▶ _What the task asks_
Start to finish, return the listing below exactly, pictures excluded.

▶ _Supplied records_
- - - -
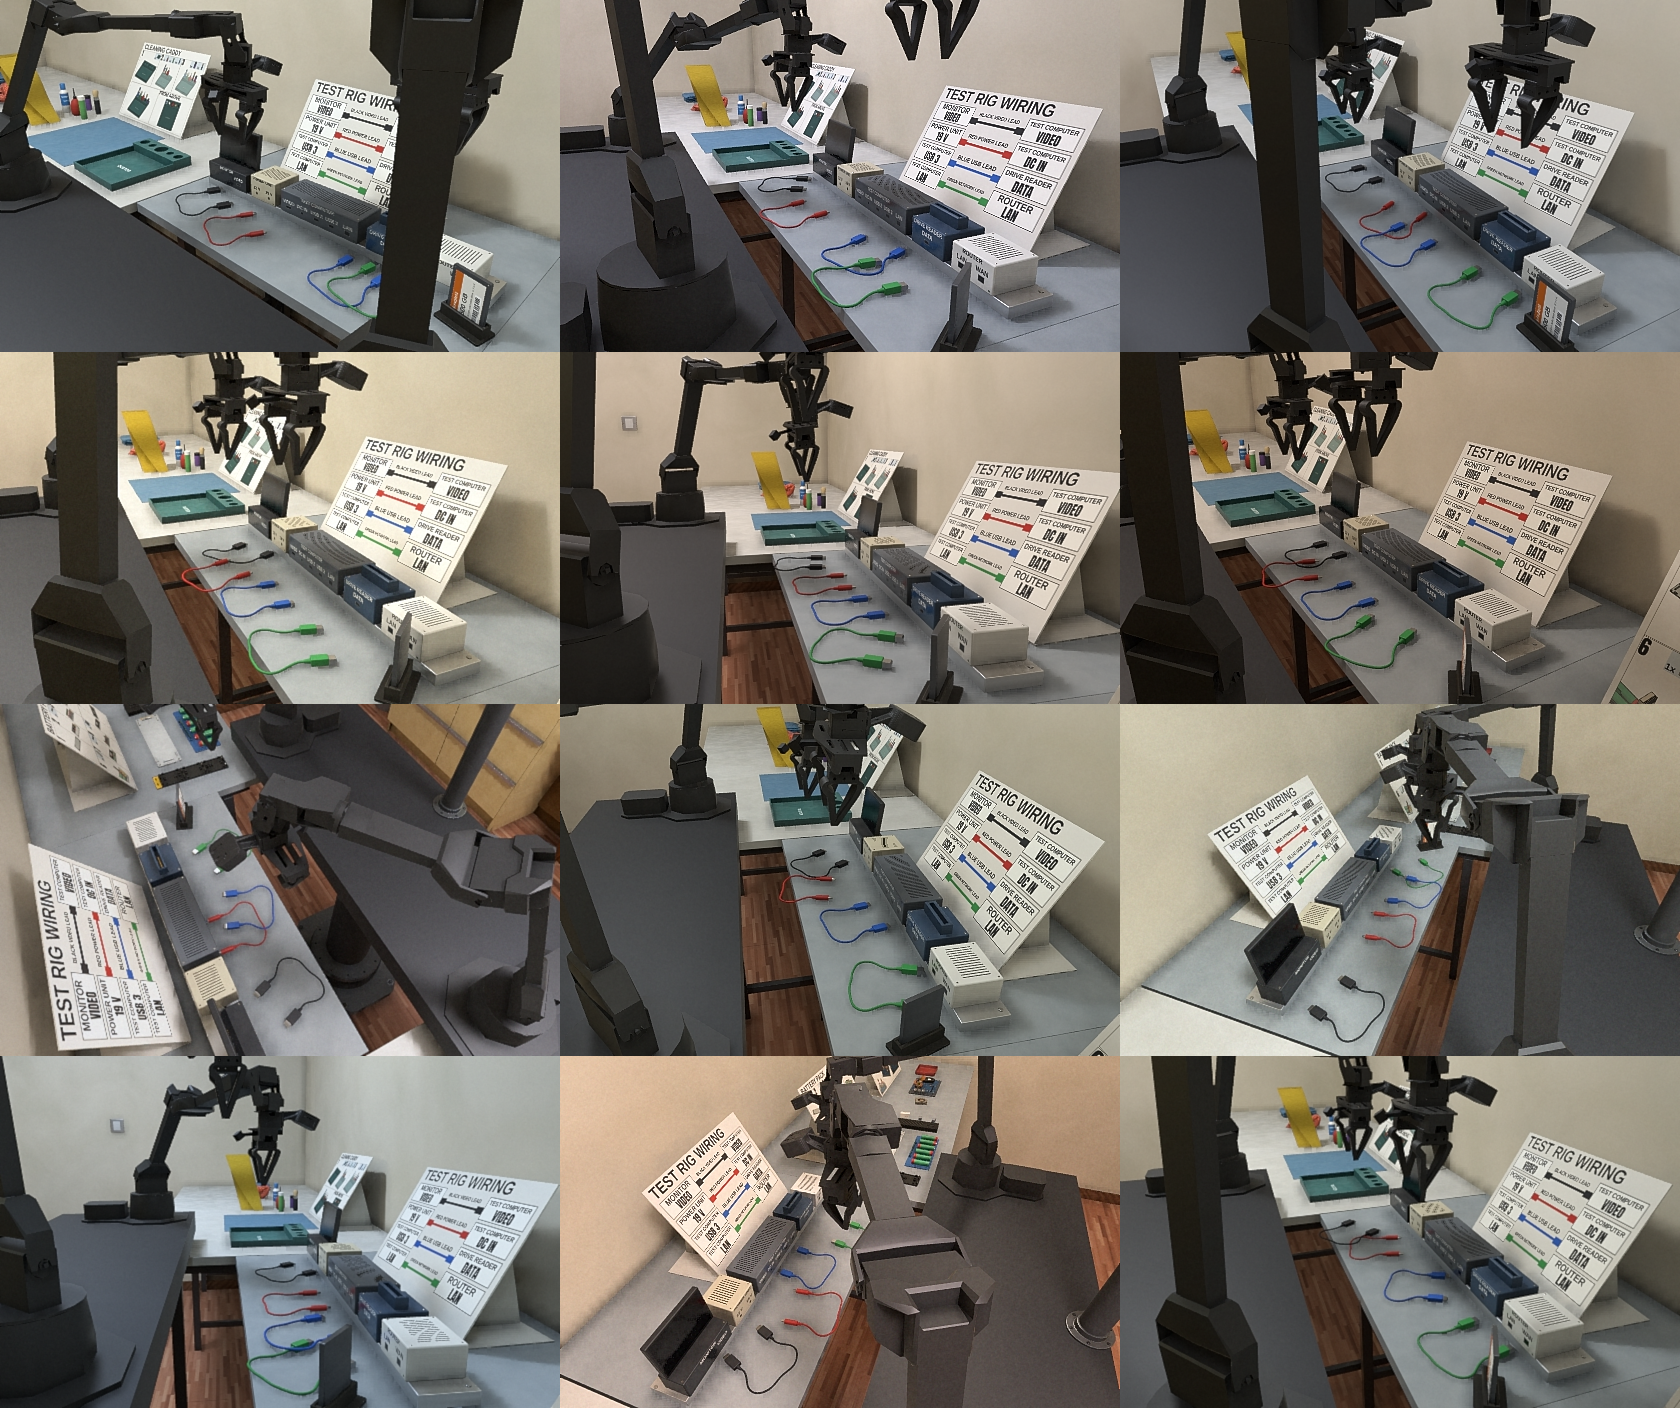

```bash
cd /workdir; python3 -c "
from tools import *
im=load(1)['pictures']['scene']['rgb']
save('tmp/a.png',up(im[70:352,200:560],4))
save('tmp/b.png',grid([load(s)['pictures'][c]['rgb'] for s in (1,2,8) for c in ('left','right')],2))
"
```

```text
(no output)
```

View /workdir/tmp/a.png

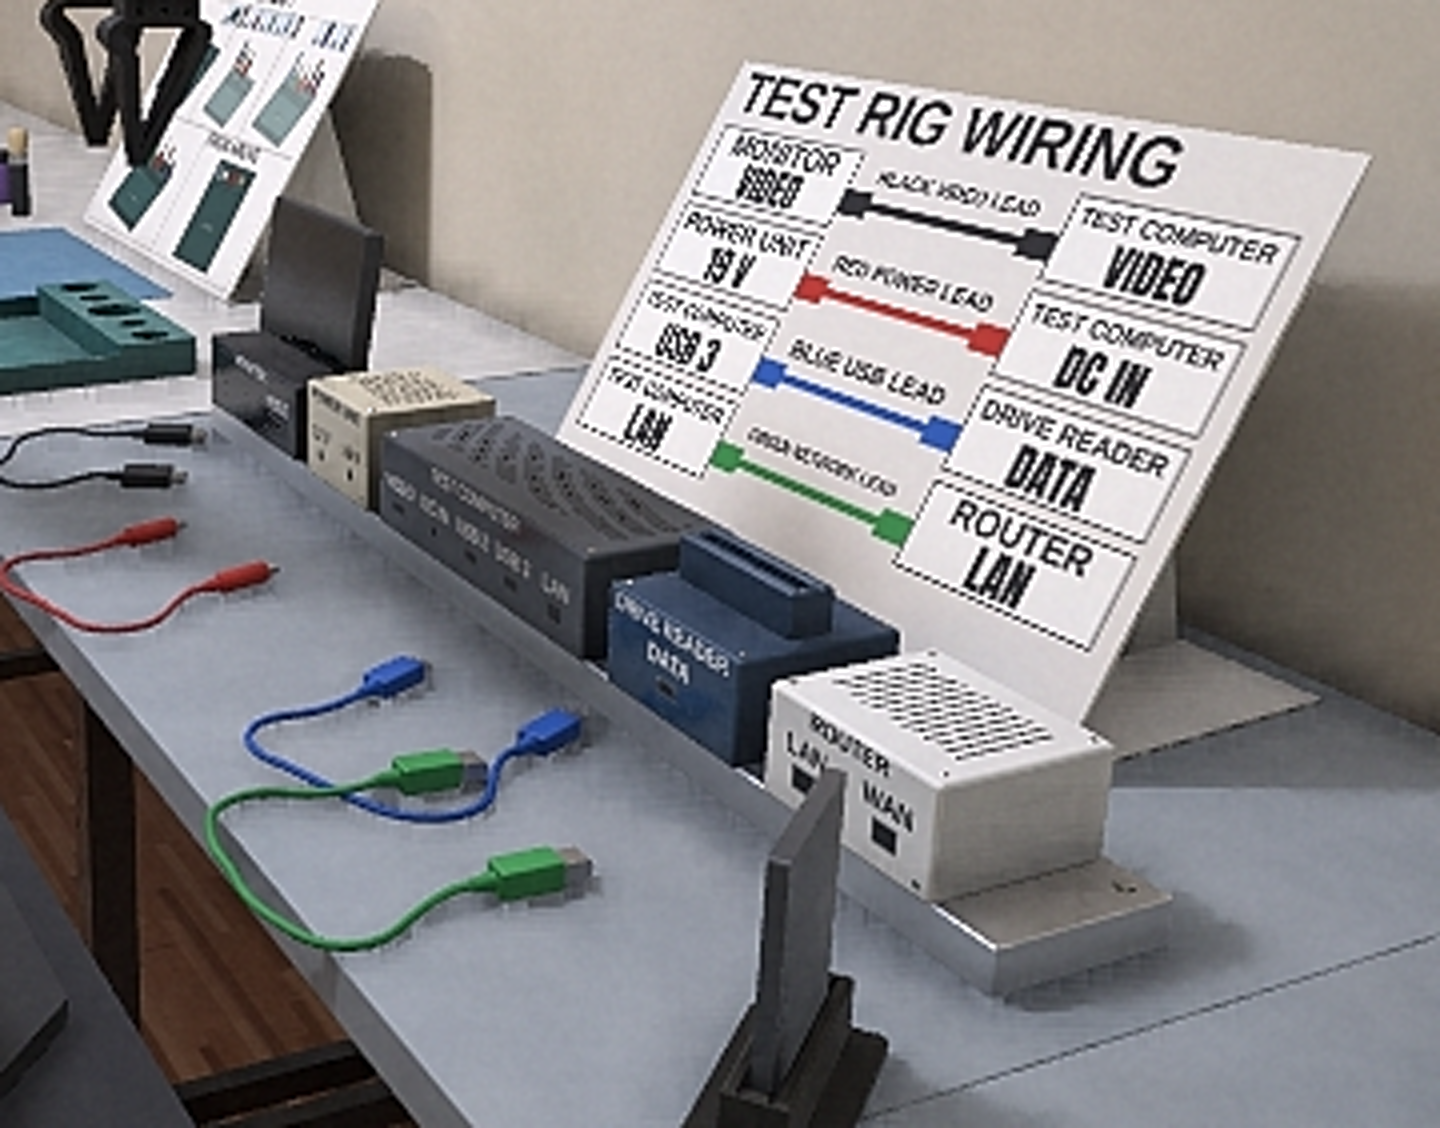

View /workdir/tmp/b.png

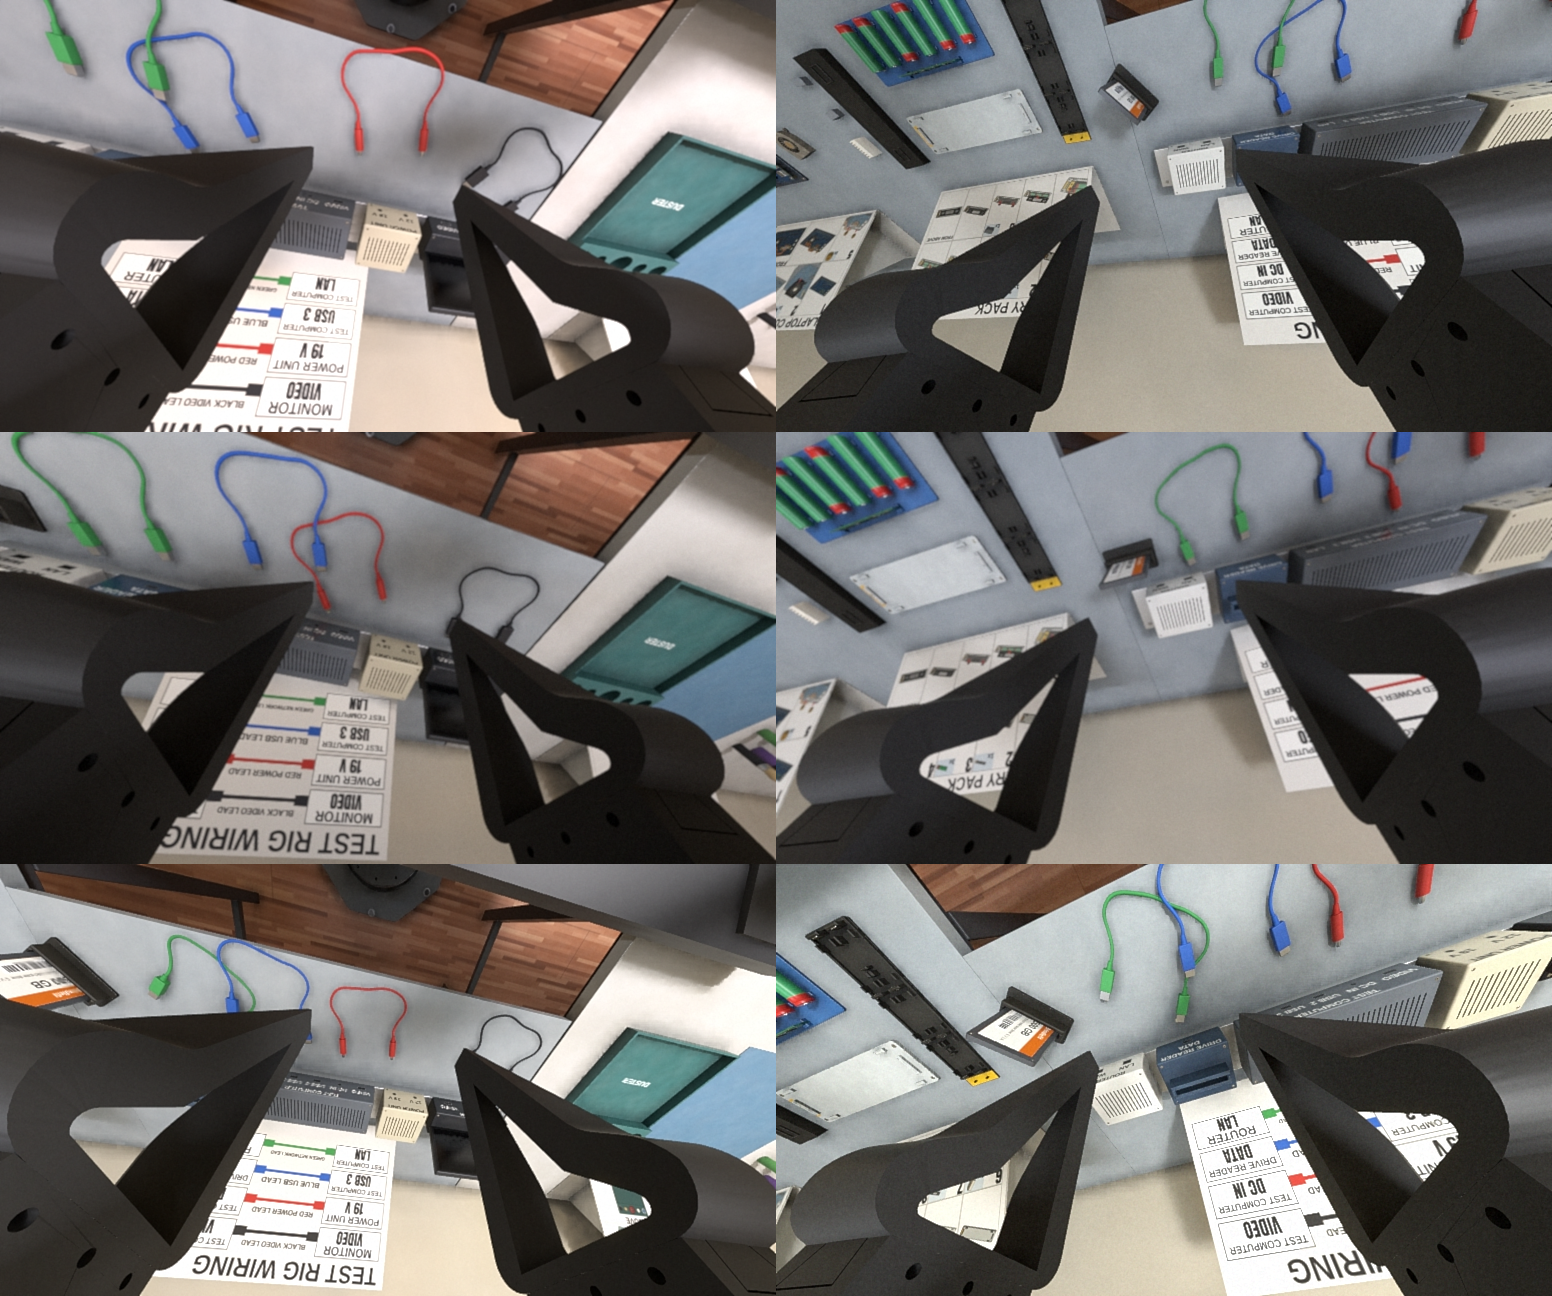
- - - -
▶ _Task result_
```bash
cd /workdir; python3 -c "
from tools import *
im=load(1)['pictures']['scene']['rgb']
save('tmp/a.png',up(im[70:352,200:560],4))
save('tmp/b.png',grid([load(s)['pictures'][c]['rgb'] for s in (1,2,8) for c in ('left','right')],2))
"
```

```text
(no output)
```

View /workdir/tmp/a.png


View /workdir/tmp/b.png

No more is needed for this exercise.